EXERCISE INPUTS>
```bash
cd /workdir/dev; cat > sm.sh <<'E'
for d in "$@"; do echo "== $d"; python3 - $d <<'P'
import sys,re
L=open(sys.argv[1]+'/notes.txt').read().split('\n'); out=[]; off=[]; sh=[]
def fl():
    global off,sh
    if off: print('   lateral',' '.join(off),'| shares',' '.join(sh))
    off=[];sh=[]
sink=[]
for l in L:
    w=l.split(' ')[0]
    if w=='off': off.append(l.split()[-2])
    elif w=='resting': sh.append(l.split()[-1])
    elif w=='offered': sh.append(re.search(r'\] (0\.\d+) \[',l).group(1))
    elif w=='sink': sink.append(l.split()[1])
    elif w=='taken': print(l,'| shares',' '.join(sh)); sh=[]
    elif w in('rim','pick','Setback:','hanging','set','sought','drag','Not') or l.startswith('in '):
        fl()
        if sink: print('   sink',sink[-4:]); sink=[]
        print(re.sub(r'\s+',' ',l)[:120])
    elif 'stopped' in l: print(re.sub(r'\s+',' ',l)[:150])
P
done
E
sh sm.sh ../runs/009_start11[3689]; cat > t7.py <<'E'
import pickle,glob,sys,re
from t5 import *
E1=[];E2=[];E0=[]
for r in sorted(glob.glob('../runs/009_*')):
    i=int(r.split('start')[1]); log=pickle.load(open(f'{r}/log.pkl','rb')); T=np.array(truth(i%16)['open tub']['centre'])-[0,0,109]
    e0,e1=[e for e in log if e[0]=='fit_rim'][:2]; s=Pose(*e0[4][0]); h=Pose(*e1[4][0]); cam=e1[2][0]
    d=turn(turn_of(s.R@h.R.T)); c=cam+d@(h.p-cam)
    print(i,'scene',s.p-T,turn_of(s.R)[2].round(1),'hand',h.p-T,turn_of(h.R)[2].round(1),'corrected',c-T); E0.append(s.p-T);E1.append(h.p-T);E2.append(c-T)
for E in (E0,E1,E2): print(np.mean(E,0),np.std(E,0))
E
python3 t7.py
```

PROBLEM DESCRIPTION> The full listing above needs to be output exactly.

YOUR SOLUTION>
```bash
cd /workdir/dev; cat > sm.sh <<'E'
for d in "$@"; do echo "== $d"; python3 - $d <<'P'
import sys,re
L=open(sys.argv[1]+'/notes.txt').read().split('\n'); out=[]; off=[]; sh=[]
def fl():
    global off,sh
    if off: print('   lateral',' '.join(off),'| shares',' '.join(sh))
    off=[];sh=[]
sink=[]
for l in L:
    w=l.split(' ')[0]
    if w=='off': off.append(l.split()[-2])
    elif w=='resting': sh.append(l.split()[-1])
    elif w=='offered': sh.append(re.search(r'\] (0\.\d+) \[',l).group(1))
    elif w=='sink': sink.append(l.split()[1])
    elif w=='taken': print(l,'| shares',' '.join(sh)); sh=[]
    elif w in('rim','pick','Setback:','hanging','set','sought','drag','Not') or l.startswith('in '):
        fl()
        if sink: print('   sink',sink[-4:]); sink=[]
        print(re.sub(r'\s+',' ',l)[:120])
    elif 'stopped' in l: print(re.sub(r'\s+',' ',l)[:150])
P
done
E
sh sm.sh ../runs/009_start11[3689]; cat > t7.py <<'E'
import pickle,glob,sys,re
from t5 import *
E1=[];E2=[];E0=[]
for r in sorted(glob.glob('../runs/009_*')):
    i=int(r.split('start')[1]); log=pickle.load(open(f'{r}/log.pkl','rb')); T=np.array(truth(i%16)['open tub']['centre'])-[0,0,109]
    e0,e1=[e for e in log if e[0]=='fit_rim'][:2]; s=Pose(*e0[4][0]); h=Pose(*e1[4][0]); cam=e1[2][0]
    d=turn(turn_of(s.R@h.R.T)); c=cam+d@(h.p-cam)
    print(i,'scene',s.p-T,turn_of(s.R)[2].round(1),'hand',h.p-T,turn_of(h.R)[2].round(1),'corrected',c-T); E0.append(s.p-T);E1.append(h.p-T);E2.append(c-T)
for E in (E0,E1,E2): print(np.mean(E,0),np.std(E,0))
E
python3 t7.py
```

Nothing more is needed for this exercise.